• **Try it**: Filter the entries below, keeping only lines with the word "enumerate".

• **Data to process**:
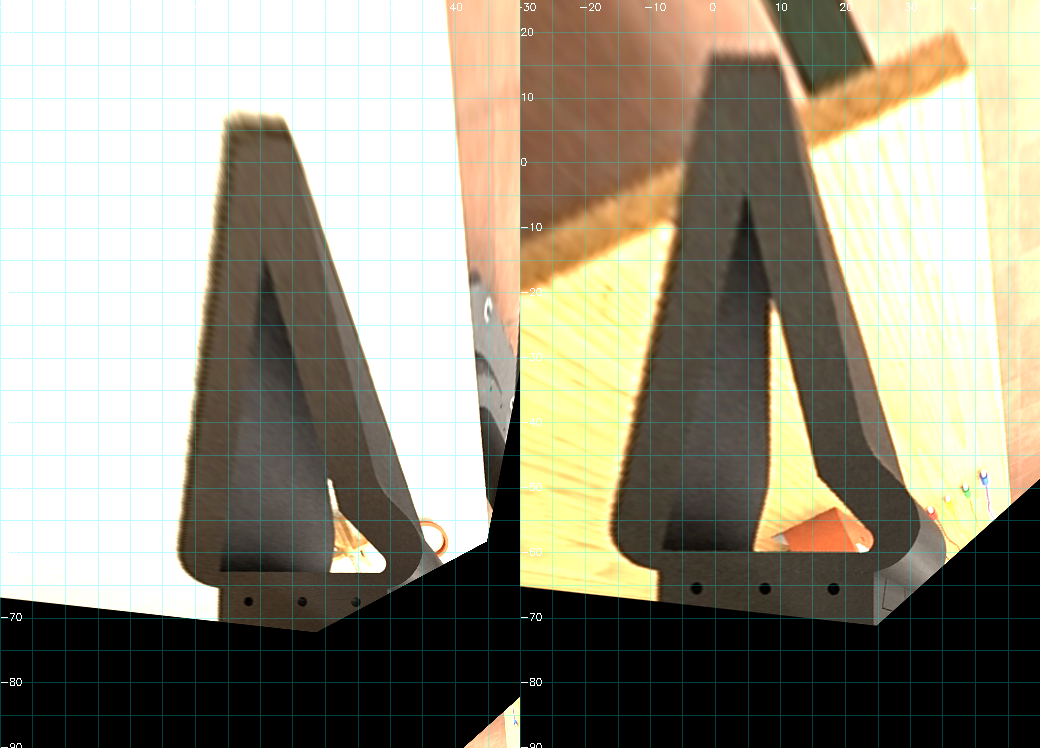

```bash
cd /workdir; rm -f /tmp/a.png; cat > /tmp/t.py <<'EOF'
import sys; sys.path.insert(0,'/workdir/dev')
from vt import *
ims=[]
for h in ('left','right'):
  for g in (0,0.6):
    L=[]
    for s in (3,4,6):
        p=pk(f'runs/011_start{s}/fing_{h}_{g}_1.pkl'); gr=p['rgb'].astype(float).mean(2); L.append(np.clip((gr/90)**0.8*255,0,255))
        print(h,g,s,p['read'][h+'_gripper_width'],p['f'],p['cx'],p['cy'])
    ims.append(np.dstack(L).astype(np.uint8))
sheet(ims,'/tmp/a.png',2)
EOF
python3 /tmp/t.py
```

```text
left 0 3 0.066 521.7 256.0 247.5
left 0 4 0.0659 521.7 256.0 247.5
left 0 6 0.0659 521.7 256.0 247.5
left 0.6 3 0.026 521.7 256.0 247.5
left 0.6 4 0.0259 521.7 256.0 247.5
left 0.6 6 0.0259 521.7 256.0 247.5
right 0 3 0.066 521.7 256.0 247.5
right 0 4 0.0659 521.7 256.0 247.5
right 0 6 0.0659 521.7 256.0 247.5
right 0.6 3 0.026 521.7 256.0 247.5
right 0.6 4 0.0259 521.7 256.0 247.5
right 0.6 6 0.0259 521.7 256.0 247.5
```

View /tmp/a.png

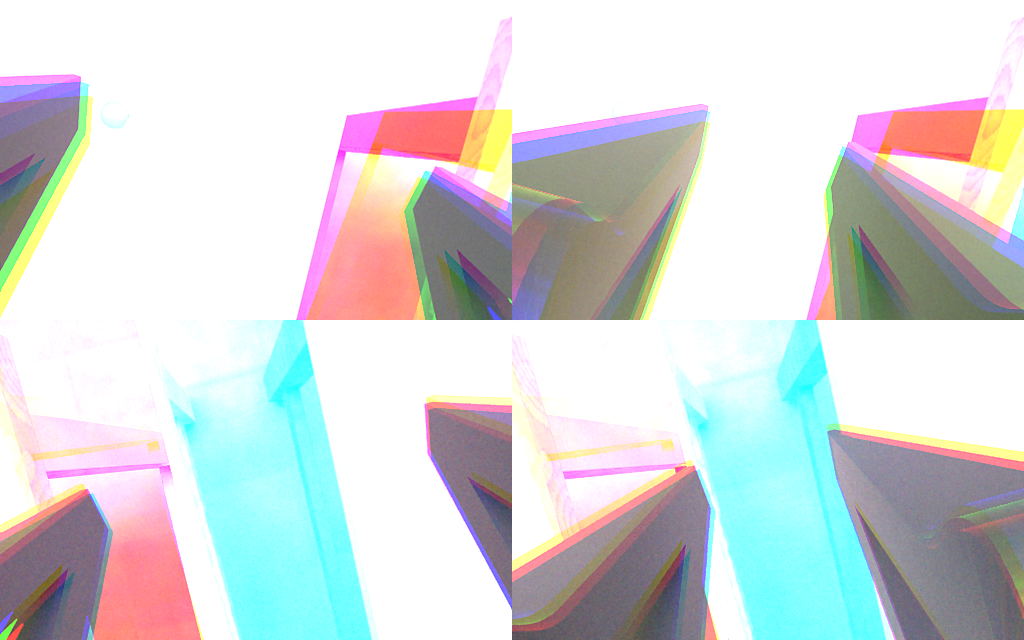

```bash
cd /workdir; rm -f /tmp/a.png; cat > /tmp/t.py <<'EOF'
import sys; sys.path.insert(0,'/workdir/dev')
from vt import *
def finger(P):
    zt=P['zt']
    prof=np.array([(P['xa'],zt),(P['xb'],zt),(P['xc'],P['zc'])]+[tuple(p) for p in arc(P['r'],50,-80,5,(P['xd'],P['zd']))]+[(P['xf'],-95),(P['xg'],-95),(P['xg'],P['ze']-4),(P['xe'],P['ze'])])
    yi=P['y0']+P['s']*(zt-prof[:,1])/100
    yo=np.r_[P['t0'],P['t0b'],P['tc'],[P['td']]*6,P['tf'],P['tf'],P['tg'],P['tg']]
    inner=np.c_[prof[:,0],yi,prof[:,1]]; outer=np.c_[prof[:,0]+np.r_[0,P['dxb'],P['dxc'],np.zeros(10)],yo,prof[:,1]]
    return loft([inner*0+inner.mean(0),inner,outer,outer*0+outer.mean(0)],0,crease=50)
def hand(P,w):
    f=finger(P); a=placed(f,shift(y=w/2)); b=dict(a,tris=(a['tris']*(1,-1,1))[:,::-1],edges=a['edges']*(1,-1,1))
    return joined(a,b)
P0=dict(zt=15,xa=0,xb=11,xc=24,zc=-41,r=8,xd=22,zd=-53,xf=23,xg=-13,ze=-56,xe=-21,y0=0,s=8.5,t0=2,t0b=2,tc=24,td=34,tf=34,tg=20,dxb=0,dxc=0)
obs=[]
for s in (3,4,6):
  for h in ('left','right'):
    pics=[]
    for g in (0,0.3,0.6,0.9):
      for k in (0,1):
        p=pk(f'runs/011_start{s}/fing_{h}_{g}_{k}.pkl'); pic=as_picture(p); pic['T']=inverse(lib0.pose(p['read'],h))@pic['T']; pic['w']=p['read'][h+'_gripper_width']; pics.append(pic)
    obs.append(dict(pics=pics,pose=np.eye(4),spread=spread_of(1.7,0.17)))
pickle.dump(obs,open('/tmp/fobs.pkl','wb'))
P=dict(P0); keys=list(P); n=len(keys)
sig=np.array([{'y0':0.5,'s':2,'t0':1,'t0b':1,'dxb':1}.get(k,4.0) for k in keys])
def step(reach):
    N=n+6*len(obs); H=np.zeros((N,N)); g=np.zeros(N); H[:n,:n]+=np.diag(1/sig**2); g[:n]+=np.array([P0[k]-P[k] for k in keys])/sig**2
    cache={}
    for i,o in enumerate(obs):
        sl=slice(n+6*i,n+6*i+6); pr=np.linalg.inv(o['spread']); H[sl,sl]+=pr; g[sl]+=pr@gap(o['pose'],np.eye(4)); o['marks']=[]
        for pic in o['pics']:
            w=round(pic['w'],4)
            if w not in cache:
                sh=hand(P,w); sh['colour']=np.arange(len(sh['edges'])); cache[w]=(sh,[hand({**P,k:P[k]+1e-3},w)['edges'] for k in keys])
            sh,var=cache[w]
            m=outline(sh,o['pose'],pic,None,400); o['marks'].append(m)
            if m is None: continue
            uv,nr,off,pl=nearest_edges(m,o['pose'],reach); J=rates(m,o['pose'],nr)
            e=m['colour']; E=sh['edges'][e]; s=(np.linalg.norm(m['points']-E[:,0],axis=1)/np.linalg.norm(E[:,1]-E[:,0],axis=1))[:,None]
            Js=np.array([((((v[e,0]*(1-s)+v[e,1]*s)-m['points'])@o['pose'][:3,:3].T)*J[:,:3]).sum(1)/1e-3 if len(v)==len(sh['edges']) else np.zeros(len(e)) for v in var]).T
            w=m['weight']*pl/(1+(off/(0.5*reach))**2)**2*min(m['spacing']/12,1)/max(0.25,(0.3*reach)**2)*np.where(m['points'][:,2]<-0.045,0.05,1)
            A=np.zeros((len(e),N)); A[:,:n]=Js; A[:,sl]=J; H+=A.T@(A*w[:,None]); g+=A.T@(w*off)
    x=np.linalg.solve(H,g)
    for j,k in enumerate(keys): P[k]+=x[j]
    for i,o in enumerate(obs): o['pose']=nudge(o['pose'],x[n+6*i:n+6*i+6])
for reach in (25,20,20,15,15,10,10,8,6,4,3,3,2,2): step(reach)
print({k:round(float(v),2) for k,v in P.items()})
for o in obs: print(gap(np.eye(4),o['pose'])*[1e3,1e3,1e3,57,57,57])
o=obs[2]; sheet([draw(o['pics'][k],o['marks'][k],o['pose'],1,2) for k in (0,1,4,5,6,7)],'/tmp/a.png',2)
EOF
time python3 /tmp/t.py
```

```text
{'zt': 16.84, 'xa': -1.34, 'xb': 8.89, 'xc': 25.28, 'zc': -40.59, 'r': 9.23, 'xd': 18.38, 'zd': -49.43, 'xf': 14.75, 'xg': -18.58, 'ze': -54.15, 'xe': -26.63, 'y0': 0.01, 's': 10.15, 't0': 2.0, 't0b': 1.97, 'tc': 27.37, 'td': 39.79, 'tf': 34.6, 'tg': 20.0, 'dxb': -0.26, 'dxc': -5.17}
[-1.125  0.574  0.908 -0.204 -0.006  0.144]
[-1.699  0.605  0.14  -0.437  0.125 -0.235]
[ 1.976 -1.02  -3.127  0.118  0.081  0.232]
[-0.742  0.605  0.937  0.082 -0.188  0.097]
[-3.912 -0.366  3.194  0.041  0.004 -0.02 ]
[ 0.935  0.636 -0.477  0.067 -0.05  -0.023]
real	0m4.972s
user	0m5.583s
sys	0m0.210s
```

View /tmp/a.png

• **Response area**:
    for i,o in enumerate(obs):
    for j,k in enumerate(keys): P[k]+=x[j]
    for i,o in enumerate(obs): o['pose']=nudge(o['pose'],x[n+6*i:n+6*i+6])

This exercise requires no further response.